Roy melirik sebentar, tersenyum tipis, lalu membiarkan Arin tertidur pulas.

“Tidurlah tenang, aku jagain,” bisiknya pelan.

Sementara itu, Levin seperti sengaja menempel terus pada Jingga, bahkan merangkul pundaknya sepanjang perjalanan. Ia takut, begitu saja, Jingga bisa hilang dari sisinya. Jingga tersenyum geli melihat sikap calon suaminya yang kelewat protektif, lalu bersandar di dada Levin.

Perjalanan pulang itu pun menjadi saksi betapa dua hati semakin dekat, meski dengan cara mereka masing-masing.

Beberapa jam berlalu, jet pribadi Levin mulai menurunkan ketinggiannya. Lampu kabin perlahan menyala, memberi tanda bahwa mereka akan segera mendarat.

Arin yang tertidur nyenyak tiba-tiba merasakan gerakan lembut di bahunya. Ia membuka mata perlahan, dan wajahnya langsung memerah saat sadar kepalanya sejak tadi bersandar di bahu Roy.

“Eh—maaf… aku ketiduran ya,” ucapnya gugup sambil buru-buru merapikan rambut.

Roy hanya terkekeh kecil, “Tidak apa-apa, malah aku senang bisa jadi sandaranmu.”

Arin makin salah tingkah, sementara Roy pura-pura sibuk mengangkat barang dari kompartemen atas untuk menutupi senyumnya.

Di sisi lain, Levin tetap menggenggam tangan Jingga erat, bahkan sampai roda pesawat menyentuh landasan. “Aku nggak akan melepaskanmu, sayang,” bisiknya di telinga Jingga.

Jingga hanya tersenyum hangat, hatinya berdebar karena setiap kata Levin selalu terdengar tulus dan penuh cinta.

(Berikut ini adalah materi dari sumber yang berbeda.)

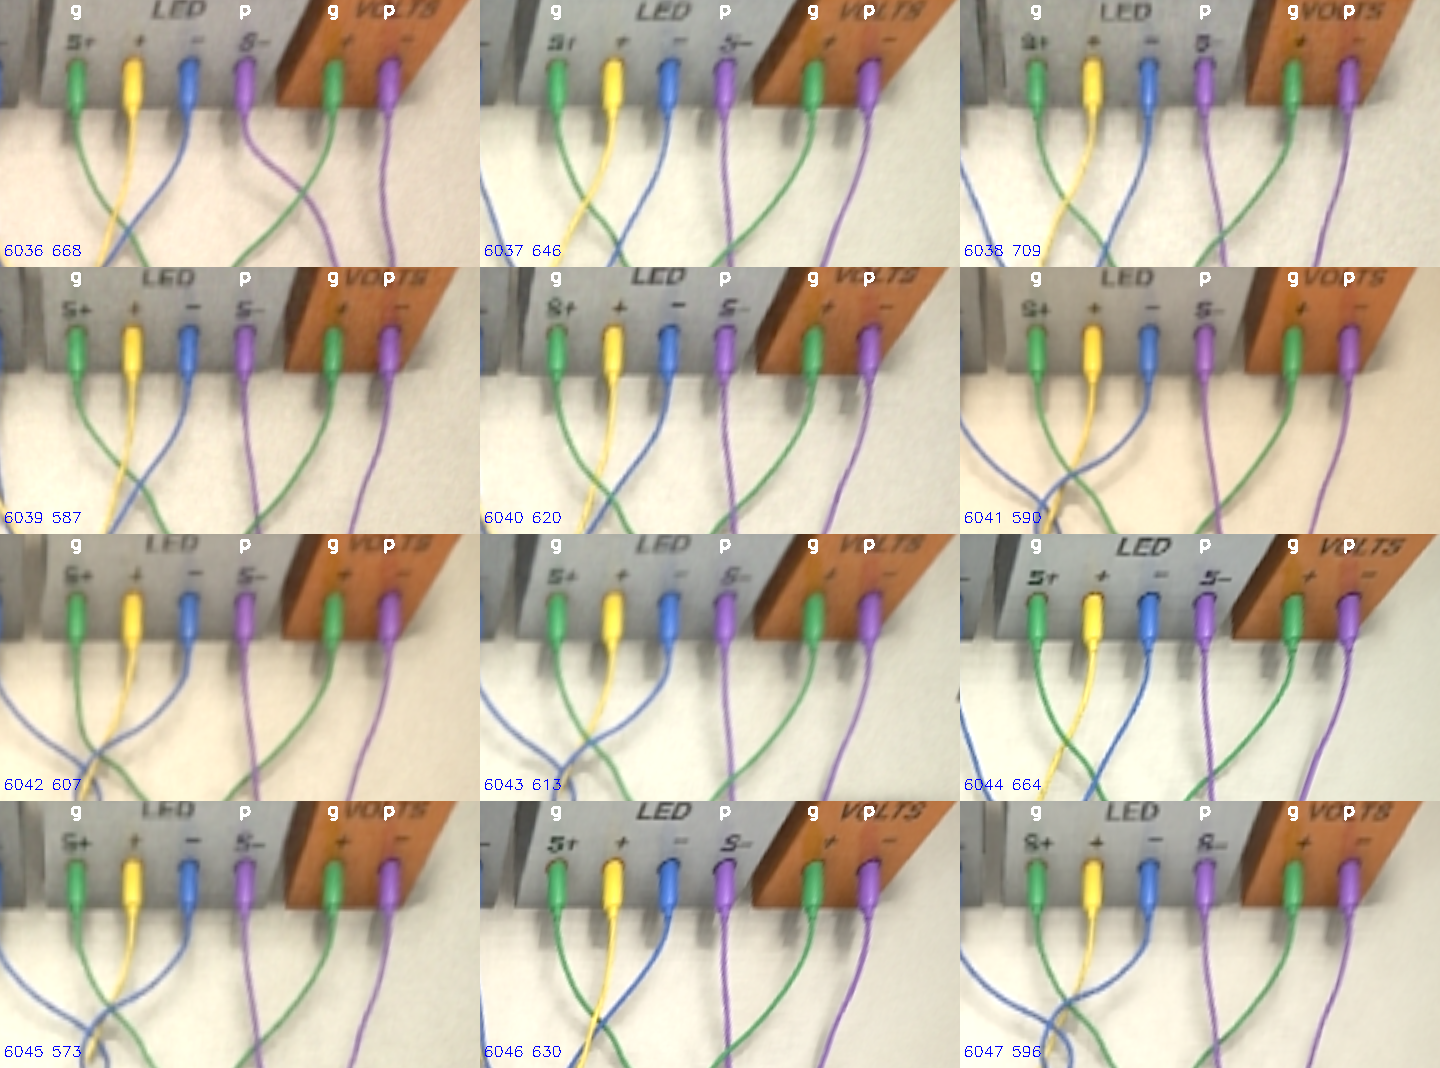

Begitu pintu jet terbuka, udara sore kota asal mereka menyambut dengan lembut. Perjalanan liburan itu resmi berakhir, tapi kenangan manis yang mereka bawa akan selalu hidup di hati masing-masing.

Hari ini itu pun menjadi penutup indah—dua pasangan dengan cerita berbeda, sama-sama tenggelam dalam mabuk cinta.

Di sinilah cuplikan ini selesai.